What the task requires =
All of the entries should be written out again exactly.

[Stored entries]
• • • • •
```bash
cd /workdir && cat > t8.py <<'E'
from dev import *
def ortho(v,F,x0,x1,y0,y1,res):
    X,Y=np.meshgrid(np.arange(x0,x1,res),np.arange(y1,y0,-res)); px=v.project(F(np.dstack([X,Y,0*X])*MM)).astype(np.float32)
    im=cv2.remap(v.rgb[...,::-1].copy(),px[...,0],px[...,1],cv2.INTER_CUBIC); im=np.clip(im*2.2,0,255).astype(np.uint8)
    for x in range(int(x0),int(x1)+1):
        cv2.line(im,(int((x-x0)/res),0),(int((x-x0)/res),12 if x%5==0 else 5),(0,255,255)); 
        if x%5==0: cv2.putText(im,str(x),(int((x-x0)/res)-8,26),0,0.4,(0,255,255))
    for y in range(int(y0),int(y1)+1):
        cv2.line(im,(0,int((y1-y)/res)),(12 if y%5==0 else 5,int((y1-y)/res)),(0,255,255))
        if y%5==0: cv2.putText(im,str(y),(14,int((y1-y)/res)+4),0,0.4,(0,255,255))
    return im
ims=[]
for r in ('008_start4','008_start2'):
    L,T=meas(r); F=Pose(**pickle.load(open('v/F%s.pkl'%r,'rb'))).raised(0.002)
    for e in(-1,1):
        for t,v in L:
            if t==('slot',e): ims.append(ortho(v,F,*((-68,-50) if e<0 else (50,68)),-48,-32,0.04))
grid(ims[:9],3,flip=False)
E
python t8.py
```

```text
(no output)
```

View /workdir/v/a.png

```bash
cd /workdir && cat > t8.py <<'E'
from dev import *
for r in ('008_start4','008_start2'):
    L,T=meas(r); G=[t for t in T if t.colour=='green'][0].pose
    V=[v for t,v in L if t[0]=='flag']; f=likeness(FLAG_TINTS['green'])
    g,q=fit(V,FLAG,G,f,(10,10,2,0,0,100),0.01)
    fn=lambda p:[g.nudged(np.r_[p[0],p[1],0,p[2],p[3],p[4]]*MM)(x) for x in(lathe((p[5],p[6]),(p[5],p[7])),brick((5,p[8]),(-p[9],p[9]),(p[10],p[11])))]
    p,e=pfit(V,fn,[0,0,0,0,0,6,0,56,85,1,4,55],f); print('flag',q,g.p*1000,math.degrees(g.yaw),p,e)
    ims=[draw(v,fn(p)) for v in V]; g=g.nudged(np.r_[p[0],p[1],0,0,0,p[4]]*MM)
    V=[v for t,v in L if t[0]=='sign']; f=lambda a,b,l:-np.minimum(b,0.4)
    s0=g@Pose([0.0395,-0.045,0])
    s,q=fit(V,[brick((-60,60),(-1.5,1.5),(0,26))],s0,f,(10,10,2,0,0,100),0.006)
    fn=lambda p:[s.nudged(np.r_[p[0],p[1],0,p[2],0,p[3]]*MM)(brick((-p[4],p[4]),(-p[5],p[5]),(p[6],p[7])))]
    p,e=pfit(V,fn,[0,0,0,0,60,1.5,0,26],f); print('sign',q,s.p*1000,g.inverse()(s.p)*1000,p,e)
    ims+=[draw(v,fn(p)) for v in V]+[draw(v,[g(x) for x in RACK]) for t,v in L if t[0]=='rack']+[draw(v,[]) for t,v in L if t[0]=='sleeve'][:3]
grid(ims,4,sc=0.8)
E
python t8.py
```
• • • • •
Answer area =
```bash
cd /workdir && cat > t8.py <<'E'
from dev import *
def ortho(v,F,x0,x1,y0,y1,res):
    X,Y=np.meshgrid(np.arange(x0,x1,res),np.arange(y1,y0,-res)); px=v.project(F(np.dstack([X,Y,0*X])*MM)).astype(np.float32)
    im=cv2.remap(v.rgb[...,::-1].copy(),px[...,0],px[...,1],cv2.INTER_CUBIC); im=np.clip(im*2.2,0,255).astype(np.uint8)
    for x in range(int(x0),int(x1)+1):
        cv2.line(im,(int((x-x0)/res),0),(int((x-x0)/res),12 if x%5==0 else 5),(0,255,255)); 
        if x%5==0: cv2.putText(im,str(x),(int((x-x0)/res)-8,26),0,0.4,(0,255,255))
    for y in range(int(y0),int(y1)+1):
        cv2.line(im,(0,int((y1-y)/res)),(12 if y%5==0 else 5,int((y1-y)/res)),(0,255,255))
        if y%5==0: cv2.putText(im,str(y),(14,int((y1-y)/res)+4),0,0.4,(0,255,255))
    return im
ims=[]
for r in ('008_start4','008_start2'):
    L,T=meas(r); F=Pose(**pickle.load(open('v/F%s.pkl'%r,'rb'))).raised(0.002)
    for e in(-1,1):
        for t,v in L:
            if t==('slot',e): ims.append(ortho(v,F,*((-68,-50) if e<0 else (50,68)),-48,-32,0.04))
grid(ims[:9],3,flip=False)
E
python t8.py
```

```text
(no output)
```

View /workdir/v/a.png

```bash
cd /workdir && cat > t8.py <<'E'
from dev import *
for r in ('008_start4','008_start2'):
    L,T=meas(r); G=[t for t in T if t.colour=='green'][0].pose
    V=[v for t,v in L if t[0]=='flag']; f=likeness(FLAG_TINTS['green'])
    g,q=fit(V,FLAG,G,f,(10,10,2,0,0,100),0.01)
    fn=lambda p:[g.nudged(np.r_[p[0],p[1],0,p[2],p[3],p[4]]*MM)(x) for x in(lathe((p[5],p[6]),(p[5],p[7])),brick((5,p[8]),(-p[9],p[9]),(p[10],p[11])))]
    p,e=pfit(V,fn,[0,0,0,0,0,6,0,56,85,1,4,55],f); print('flag',q,g.p*1000,math.degrees(g.yaw),p,e)
    ims=[draw(v,fn(p)) for v in V]; g=g.nudged(np.r_[p[0],p[1],0,0,0,p[4]]*MM)
    V=[v for t,v in L if t[0]=='sign']; f=lambda a,b,l:-np.minimum(b,0.4)
    s0=g@Pose([0.0395,-0.045,0])
    s,q=fit(V,[brick((-60,60),(-1.5,1.5),(0,26))],s0,f,(10,10,2,0,0,100),0.006)
    fn=lambda p:[s.nudged(np.r_[p[0],p[1],0,p[2],0,p[3]]*MM)(brick((-p[4],p[4]),(-p[5],p[5]),(p[6],p[7])))]
    p,e=pfit(V,fn,[0,0,0,0,60,1.5,0,26],f); print('sign',q,s.p*1000,g.inverse()(s.p)*1000,p,e)
    ims+=[draw(v,fn(p)) for v in V]+[draw(v,[g(x) for x in RACK]) for t,v in L if t[0]=='rack']+[draw(v,[]) for t,v in L if t[0]=='sleeve'][:3]
grid(ims,4,sc=0.8)
E
python t8.py
```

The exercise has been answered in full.